В отношении действий оперативного штаба по спасению заложников Валерий сказал, что, по его мнению, «штаба просто не было».
— Должностные лица три дня нам просто врали. Я помню, как выступал Дзасохов второго сентября, видел даже слезы на его глазах, я даже поверил ему, но чему только не поверишь, когда твои родственники в заложниках.

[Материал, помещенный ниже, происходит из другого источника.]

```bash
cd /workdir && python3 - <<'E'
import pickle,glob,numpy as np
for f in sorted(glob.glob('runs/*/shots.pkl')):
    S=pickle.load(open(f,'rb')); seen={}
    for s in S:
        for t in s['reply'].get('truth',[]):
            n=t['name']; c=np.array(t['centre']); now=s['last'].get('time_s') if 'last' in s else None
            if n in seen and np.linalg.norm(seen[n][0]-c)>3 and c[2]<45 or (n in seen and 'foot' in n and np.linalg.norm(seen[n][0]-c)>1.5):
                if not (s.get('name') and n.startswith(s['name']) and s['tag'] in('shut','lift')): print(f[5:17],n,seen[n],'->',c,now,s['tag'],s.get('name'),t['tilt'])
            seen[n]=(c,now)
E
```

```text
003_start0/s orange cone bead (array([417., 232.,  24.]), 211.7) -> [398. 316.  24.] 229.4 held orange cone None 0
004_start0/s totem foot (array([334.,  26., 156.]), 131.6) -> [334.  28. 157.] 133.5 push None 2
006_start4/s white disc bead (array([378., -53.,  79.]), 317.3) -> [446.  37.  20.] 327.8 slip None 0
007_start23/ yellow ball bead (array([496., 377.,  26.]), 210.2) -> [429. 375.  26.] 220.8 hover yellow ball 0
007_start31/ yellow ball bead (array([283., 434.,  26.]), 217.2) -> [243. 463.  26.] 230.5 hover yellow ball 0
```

Кроме прямых очевидцев трагедии, на сегодняшнем заседании в качестве специалиста был допрошен доктор биологических наук, специалист в области молекулярной генетики Игорь Корниенко. Сотрудник Центра судебно-медицинской и криминальной экспертизы, находящегося в Ростове, Игорь являлся старшим группы по идентификации погибших заложников в Беслане. Терпеливо, в подробностях, используя множество научных терминов и объясняя их потерпевшим, Игорь рассказал, как проходила ДНК-экспертиза для опознания тел погибших.
По словам Корниенко, срок проведения генной экспертизы зависит от биологического материала. Если это кровь, то на это может уйти всего два дня, если это мягкие или костные ткани – две недели. Многие из потерпевших после теракта отказывались верить в достоверность того, что предоставленные им останки принадлежат их близким. На это Корниенко сказал:
— За все абсолютно данные я ручаюсь головой. Мой личный мобильный в те дни разрывался от звонков родственников. Мы шли навстречу им — проводили повторные экспертизы.
По окончании допроса Игоря Корниенко несколько женщин, потерявших в школе своих детей, встали, чтобы лично поблагодарить Корниенко за его работу.
Следующее заседание состоится в Верховном суде Северной Осетии 8 декабря.